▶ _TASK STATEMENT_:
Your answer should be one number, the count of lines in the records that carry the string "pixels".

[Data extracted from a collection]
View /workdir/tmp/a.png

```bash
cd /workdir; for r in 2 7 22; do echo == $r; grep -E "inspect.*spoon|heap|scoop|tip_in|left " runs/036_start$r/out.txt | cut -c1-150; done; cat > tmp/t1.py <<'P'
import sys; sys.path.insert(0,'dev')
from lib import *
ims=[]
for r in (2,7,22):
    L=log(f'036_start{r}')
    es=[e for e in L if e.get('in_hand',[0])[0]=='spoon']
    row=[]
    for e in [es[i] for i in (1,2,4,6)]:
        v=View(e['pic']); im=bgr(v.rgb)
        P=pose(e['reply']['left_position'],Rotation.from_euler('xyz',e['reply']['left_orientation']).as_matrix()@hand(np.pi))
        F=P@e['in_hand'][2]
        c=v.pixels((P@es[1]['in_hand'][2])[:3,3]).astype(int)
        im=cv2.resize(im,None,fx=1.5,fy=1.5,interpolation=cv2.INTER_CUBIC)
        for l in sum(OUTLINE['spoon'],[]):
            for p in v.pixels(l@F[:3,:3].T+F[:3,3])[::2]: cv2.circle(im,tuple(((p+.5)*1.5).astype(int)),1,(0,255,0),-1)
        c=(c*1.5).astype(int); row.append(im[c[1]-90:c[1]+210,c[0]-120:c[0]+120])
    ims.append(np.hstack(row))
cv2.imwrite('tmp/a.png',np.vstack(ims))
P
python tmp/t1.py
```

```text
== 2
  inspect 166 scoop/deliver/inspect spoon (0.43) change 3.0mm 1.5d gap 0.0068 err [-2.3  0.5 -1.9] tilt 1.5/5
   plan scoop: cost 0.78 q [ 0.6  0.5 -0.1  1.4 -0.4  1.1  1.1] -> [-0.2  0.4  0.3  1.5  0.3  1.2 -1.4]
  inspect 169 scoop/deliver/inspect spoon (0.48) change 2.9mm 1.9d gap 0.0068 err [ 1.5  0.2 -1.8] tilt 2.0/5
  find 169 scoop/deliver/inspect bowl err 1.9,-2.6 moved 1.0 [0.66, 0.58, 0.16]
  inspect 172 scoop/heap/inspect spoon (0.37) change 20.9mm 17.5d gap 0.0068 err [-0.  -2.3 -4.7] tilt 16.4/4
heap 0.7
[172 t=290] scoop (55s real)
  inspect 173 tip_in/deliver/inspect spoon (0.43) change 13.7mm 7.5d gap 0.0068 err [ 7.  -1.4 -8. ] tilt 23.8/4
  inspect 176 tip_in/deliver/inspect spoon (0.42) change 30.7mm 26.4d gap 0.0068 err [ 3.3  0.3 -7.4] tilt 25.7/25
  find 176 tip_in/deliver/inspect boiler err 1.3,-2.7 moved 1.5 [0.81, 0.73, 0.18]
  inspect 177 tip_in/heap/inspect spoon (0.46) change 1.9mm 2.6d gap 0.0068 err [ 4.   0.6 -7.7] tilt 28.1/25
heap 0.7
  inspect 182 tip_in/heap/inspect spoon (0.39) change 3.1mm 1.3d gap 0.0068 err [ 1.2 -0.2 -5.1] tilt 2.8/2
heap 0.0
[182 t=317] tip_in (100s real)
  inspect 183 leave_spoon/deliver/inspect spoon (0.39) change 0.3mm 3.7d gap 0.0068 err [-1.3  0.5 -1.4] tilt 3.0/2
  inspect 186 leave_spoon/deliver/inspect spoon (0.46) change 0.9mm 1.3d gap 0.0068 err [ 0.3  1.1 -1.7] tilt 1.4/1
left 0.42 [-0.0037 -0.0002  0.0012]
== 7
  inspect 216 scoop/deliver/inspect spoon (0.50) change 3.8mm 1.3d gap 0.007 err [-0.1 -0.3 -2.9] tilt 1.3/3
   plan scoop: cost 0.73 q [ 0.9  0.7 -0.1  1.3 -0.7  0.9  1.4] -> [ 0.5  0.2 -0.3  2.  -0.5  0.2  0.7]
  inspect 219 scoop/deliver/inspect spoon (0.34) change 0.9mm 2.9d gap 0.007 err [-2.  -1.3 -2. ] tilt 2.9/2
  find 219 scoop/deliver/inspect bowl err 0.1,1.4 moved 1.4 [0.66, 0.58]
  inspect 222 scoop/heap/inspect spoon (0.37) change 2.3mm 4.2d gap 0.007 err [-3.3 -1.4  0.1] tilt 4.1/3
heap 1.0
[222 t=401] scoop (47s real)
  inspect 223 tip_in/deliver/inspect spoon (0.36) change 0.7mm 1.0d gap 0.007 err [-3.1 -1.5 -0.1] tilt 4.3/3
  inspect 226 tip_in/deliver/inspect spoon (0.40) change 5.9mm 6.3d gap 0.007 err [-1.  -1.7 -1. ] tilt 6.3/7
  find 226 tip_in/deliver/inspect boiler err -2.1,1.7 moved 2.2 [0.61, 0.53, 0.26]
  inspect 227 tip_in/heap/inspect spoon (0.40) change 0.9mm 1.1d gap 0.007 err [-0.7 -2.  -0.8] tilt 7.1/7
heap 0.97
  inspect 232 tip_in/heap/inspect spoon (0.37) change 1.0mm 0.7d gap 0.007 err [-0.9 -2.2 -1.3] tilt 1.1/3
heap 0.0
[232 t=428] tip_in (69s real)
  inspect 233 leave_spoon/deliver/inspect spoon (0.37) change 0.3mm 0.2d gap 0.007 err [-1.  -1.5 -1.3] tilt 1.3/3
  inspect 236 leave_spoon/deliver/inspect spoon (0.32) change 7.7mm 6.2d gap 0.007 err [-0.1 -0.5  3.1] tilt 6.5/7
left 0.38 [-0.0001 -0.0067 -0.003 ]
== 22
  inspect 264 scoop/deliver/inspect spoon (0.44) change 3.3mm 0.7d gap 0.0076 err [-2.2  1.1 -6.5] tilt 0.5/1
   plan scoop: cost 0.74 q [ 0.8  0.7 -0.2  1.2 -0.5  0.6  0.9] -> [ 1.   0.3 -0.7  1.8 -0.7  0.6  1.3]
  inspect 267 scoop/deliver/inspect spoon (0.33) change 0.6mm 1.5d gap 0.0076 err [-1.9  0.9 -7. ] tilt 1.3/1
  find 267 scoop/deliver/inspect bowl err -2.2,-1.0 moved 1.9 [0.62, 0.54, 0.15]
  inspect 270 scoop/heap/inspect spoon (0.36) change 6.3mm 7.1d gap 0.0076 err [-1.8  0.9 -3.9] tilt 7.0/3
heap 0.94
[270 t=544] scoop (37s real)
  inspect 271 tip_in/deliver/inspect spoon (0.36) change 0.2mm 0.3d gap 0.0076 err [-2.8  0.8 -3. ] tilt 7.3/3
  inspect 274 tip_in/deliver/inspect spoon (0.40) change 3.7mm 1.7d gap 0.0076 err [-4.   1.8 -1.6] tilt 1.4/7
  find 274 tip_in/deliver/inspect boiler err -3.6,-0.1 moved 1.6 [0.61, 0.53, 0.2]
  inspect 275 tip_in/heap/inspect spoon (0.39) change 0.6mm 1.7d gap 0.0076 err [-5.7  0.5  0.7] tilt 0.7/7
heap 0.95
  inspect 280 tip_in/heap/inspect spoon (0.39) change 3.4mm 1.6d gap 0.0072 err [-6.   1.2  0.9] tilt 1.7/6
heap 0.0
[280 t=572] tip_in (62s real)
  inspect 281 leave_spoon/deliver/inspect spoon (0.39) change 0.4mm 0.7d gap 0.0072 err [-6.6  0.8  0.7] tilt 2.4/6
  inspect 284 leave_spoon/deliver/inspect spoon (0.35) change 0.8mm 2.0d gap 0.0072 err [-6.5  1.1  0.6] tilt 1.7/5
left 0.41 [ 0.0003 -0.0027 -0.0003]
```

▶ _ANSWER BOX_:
2